Conheça Valentina Petrillo, a primeira atleta trans a competir nas Paralimpíadas
Italiana faz história nos Jogos Paralímpicos ao disputar as eliminatórias dos 400m T12 (baixa visão).
Por Igor Serrano, para Cobertura Colaborativa #NECParis2024
Na última segunda-feira (02) no Stade de France, em Paris, a velocista da Itália, Valentina Petrillo, cinquenta e um anos, fez história ao se tornar a primeira atleta trans a disputar as Paralimpíadas. Na classificatória dos 400m para mulheres com baixa visão (T12), ela conquistou a sexta colocação ao concluir a prova em 58s35. Natural de Nápoles, Petrillo descobriu aos quatorze anos possuir Síndrome de Stargardt, responsável pela perda gradativa, e quase total, de sua visão: hoje ela possui apenas 1/50 da vista e opta por correr sem guia.
Na sequência, em uma das semifinais, disputadas horas depois, a italiana conseguiu baixar seu tempo, mas não o suficiente para seguir na briga por uma medalha, ao ficar na terceira colocação (57s58) da disputa, onde somente as duas melhores competidoras avançaram para a final. Após a prova, ela declarou ao jornal inglês The Guardian que esperava ter dado orgulho ao seu filho com a participação e desabafou sobre a transfobia no esporte:
“Vamos lembrar o hoje como histórico! De hoje em diante, eu não quero mais ouvir falar de discriminação ou preconceito destinado para pessoas trans. Eu consegui, então todes podemos conseguir, se eu consegui. Fiz a minha parte e todes podemos conseguir!”.

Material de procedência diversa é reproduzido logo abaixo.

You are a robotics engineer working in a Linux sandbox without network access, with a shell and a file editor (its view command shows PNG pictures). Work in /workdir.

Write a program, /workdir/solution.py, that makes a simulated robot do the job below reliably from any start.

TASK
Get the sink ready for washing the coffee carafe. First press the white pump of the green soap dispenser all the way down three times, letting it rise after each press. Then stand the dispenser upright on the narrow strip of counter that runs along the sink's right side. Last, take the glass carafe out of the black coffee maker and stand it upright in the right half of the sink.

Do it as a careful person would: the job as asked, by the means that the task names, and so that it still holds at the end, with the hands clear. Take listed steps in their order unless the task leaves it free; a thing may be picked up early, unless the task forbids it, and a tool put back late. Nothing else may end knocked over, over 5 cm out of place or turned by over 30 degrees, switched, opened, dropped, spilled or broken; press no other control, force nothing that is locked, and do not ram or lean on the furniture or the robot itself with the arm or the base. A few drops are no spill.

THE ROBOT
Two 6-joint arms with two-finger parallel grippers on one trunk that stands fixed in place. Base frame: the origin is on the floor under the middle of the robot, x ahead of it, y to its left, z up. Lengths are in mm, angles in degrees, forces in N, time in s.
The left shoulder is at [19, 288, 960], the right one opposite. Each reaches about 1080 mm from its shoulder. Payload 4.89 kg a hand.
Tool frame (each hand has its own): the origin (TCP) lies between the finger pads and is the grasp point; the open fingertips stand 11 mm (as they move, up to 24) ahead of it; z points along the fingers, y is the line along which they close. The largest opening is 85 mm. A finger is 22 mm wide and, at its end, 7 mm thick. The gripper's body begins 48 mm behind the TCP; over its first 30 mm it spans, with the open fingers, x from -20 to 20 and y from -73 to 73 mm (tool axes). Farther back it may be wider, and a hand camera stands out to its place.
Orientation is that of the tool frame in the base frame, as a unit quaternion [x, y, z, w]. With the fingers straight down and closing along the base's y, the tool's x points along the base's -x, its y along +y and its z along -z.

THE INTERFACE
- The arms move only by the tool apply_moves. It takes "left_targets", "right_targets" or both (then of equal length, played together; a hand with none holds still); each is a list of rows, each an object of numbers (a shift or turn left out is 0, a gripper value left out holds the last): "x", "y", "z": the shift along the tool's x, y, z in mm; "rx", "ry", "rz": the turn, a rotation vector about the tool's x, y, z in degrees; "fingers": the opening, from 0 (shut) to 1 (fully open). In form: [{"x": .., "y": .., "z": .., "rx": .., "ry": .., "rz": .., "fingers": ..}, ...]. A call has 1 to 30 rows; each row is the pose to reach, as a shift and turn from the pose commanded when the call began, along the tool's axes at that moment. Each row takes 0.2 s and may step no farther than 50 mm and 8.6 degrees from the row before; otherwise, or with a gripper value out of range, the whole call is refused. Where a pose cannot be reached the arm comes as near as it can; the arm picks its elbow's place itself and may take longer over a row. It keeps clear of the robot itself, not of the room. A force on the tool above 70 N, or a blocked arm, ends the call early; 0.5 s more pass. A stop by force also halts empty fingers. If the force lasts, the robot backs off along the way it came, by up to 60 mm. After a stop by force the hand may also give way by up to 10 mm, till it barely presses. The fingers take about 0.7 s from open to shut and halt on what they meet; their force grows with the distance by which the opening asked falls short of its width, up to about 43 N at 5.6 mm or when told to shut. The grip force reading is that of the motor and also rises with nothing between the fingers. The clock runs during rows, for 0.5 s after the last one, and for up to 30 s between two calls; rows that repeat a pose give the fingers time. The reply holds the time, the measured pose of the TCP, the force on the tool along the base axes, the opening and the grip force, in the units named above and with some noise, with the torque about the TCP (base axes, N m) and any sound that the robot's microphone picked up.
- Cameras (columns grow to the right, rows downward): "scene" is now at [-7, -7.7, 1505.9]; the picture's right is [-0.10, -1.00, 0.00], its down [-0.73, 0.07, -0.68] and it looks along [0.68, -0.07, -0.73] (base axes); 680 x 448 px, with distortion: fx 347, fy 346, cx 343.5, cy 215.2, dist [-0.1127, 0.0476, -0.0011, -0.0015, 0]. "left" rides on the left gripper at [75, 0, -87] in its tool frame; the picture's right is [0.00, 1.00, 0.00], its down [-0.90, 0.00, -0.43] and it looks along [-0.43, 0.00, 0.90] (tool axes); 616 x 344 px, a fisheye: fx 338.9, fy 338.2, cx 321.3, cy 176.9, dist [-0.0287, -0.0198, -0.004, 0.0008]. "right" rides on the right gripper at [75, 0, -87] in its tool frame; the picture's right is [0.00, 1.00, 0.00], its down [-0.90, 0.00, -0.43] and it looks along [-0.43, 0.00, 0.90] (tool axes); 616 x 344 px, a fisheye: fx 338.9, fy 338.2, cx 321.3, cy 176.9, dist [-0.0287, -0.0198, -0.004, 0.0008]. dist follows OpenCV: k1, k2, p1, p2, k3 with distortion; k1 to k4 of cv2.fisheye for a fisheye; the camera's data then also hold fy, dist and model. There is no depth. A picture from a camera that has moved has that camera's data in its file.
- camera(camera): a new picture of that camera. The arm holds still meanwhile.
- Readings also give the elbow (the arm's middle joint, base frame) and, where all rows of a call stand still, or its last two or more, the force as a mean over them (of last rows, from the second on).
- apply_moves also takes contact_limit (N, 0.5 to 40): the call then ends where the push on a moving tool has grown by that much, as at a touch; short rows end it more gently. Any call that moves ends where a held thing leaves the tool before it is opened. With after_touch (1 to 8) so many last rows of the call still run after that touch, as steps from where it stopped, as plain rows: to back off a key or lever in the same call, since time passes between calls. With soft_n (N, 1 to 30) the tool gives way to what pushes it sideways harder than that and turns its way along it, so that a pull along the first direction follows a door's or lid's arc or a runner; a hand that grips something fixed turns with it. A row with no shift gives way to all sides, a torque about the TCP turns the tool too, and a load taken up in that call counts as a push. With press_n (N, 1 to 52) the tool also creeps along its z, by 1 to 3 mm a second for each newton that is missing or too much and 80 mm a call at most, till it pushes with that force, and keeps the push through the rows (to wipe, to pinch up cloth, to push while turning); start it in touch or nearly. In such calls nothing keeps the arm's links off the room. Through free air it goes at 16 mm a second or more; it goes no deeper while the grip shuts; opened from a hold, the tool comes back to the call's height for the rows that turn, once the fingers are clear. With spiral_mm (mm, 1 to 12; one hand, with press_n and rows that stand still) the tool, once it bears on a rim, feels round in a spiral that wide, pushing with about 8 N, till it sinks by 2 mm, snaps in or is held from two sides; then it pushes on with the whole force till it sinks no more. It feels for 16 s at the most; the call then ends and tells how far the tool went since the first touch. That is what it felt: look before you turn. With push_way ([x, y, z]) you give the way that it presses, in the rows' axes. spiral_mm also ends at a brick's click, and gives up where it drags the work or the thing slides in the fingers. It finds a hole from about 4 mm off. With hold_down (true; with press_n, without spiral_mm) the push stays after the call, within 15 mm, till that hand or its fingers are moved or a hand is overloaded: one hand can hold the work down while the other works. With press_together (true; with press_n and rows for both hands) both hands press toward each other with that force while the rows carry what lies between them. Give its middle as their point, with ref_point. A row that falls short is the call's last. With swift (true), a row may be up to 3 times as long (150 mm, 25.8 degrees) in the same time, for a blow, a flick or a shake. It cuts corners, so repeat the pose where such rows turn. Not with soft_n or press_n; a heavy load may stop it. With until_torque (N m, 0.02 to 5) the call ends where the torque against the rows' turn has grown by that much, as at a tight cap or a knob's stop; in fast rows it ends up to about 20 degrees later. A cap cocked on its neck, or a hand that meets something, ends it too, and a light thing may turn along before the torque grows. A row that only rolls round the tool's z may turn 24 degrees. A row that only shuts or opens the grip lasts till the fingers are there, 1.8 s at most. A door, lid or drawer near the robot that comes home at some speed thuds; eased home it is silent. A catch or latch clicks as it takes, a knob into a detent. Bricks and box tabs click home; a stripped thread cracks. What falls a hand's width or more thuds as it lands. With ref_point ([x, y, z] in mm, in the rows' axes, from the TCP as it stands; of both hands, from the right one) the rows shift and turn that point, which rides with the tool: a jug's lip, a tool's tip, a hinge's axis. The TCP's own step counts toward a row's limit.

Carreira esportiva vitoriosa e reverência à Lea T e Tiffany
Até 2018, Valentina atendia por seu nome de registro, Fabrizio, casou-se, teve um filho e já tinha uma carreira vitoriosa no atletismo masculino com diversos títulos. Em 2019, deu adeus à antiga identidade, com quem não se identificou por mais de quatro décadas e fez a transição de gênero, ocasião em que recebeu apoio de seu treinador, Luca Giacometti, e de entidades como a União Italiana Esportes Para Todos (UISP), o Comitê Italiano Paralímpico e a Federação Italiana de Esportes Paralímpicos e Experimentais (FISPES) durante o processo de terapia hormonal obrigatório para continuar competindo.
No esporte feminino seguiu conquistando torneios e teve sua idoneidade questionada por outras competidoras. Ela quase alcançou a classificação para os Jogos Paralímpicos de Tóquio e viu seu nome ser alvo de um abaixo-assinado endereçado à Federação Italiana de Atletismo, endossado por mais de trinta atletas, solicitando sua exclusão das competições femininas, mesmo cumprindo estritamente as regras em vigor.
A Federação Internacional de Atletismo Paralímpica, ao contrário da Federação Internacional de Atletismo, permite a participação de atletas trans que estejam sob controle hormonal em suas competições, mesmo as que tenham concluído a puberdade antes da transição de gênero, como no caso de Petrillo. Sobre ser alvo de questionamentos e transfobia, ela declarou em 2021, ao portal RFI, se inspirar em duas brasileiras para lidar com tudo isso:
“Para mim, o Brasil representava e representa uma pátria das pessoas transgêneros. Nunca vou me esquecer que Lea T, filha de Toninho Cerezo, participou da cerimônia de abertura das Olimpíadas do Rio. Foi lindo! Eu pensava que no Brasil não houvesse preconceito. Quando vi Tifanny e todas as críticas contra ela, me senti no seu lugar. Sinto o mesmo que ela sente, as mesmas dificuldades, as mesmas acusações que ela enfrenta. É muito difícil. Quero expressar minha grande solidariedade. Ser uma pessoa trans no esporte é muito difícil porque o esporte é competição. O esporte é um ambiente sexista, no qual existem só duas categorias, masculina e feminina”.
Valentina voltará às pistas do Stade de France na próxima sexta-feira (6/9), quando irá correr a prova classificatória dos 200m (T12). Sua história pode ser conferida no documentário 5 nanomoles – The Olympic Dream of a Trans Woman (5 nanomoles – o sonho olímpico de uma mulher trans), dirigido por Elisa Mereghetti e Marco Mensa.